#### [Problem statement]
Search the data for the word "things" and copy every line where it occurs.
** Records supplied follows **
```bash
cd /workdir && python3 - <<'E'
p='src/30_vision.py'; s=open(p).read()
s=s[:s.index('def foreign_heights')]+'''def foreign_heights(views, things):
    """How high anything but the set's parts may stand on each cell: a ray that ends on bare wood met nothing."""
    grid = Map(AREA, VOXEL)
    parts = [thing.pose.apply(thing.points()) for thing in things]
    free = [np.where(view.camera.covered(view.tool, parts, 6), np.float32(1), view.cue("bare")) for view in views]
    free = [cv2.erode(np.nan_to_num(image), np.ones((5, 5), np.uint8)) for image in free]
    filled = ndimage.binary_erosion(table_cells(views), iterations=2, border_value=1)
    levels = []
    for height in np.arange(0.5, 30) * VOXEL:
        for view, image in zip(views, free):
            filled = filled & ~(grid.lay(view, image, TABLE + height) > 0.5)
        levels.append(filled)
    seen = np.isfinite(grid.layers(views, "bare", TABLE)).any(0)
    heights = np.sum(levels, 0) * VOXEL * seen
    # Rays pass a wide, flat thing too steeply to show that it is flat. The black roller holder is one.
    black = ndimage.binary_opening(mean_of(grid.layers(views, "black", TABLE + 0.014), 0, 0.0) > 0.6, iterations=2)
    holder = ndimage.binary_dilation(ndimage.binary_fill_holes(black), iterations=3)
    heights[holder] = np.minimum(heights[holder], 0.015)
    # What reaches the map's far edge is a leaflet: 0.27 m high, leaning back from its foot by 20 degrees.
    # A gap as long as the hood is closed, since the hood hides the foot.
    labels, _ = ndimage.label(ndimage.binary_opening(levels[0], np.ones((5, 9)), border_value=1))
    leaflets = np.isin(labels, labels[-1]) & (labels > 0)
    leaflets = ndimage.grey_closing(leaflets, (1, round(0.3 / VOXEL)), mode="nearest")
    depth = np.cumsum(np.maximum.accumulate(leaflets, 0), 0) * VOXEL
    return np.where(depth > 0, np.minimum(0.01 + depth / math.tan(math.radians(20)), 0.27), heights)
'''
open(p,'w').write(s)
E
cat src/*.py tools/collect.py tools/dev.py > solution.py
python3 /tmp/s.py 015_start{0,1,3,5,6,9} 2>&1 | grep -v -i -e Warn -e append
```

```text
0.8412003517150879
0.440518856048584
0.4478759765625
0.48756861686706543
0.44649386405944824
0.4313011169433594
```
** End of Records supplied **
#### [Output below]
s=s[:s.index('def foreign_heights')]+'''def foreign_heights(views, things):
    parts = [thing.pose.apply(thing.points()) for thing in things]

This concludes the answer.